Syria ignored a new Arab initiative to end the bloodshed, with its troops pounding the protest hub of Homs on Monday as Russia said a ceasefire is needed before peacekeepers can be deployed.
The pan-Arab bloc agreed on Sunday to ask the United Nations to send a joint peacekeeping force to Syria, where activists say more than 6,000 people have died in a brutal crackdown on dissent since March last year.
The embattled government of President Bashar al-Assad swiftly rejected the initiative.
And within hours of the Arab League decision, Assad’s troops resumed shelling Baba Amr, a rebel bastion in the beleaguered central city of Homs, the Syrian Observatory for Human Rights said.
“The neighbourhood of Baba Amr has been subjected to sporadic shelling since 5:00 am (0300 GMT) by the Syrian army,” the Britain-based Observatory said in a statement sent to AFP.
Forces also raided homes to arrest people at Basra al-Sham in Daraa province, cradle of the Arab Spring-inspired 11-month uprising against Assad’s iron-fisted rule.
“There were fierce clashes between defectors and the army which stormed Lajat (also in Daraa province) and arrested the mothers of four dissidents,” the Observatory said.
A government official said that Syria was determined to crush dissent, regardless of the latest Arab League initiatives, the official SANA news agency reported.
“This decision will not prevent the Syrian government from fulfilling its responsibilities in protecting its citizens and restoring security and stability,” the unidentified official was quoted as saying.
“Syria rejects decisions that are a flagrant interference in the country’s internal affairs and a violation of its national sovereignty.”
Activists say Assad’s forces have killed at least 500 people in Homs since they began attacking the central city with a barrage of tank shells, mortars and rocket-propelled grenades on February 4.
On the same day Russia and China vetoed the Security Council resolution on Syria.
That moved prompted the Arab League to ask the United Nations for a joint Arab-UN peacekeeping mission to the strife-torn country.
The initiative was on Monday welcomed by Britain, Germany, Italy and the European Union. Russia said it was studying the plan, while cautioning that it had questions about certain points.
“We are studying this initiative and expect our friends from the Arab states to provide us with a clarification of certain points,” Russian Foreign Minister Sergei Lavrov said.
“In order to deploy a peacekeeping mission, you need the agreement of the receiving side.
“In other words, you need to agree something resembling a ceasefire. But the problem is that the armed groups that are fighting the Syrian regime do not answer to anyone and are not controlled by anyone.”
In London, Foreign Secretary William Hague said Britain would have urgent talks with the Arab League over its peacekeepers proposal.

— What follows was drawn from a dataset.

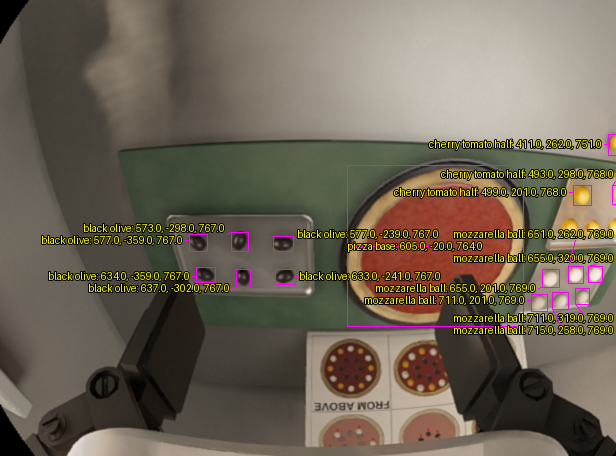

Hague also welcomed the League decision to endorse a “Friends of Syria” group, including Britain, which will meet in Tunisia on February 24.
German foreign ministry spokesman Andreas Peschke told reporters the leading role of the Arab League “is important to settle the Syrian crisis.”
League chief Nabil al-Arabi is due in Berlin on Tuesday to meet Chancellor Angela Merkel.
The European Union also backed the plan.
“We welcome these bold decisions and the strong and clear commitment and leadership that the Arab League is taking to resolve the crisis in Syria,” said Michael Mann, spokesman for EU foreign policy chief Catherine Ashton.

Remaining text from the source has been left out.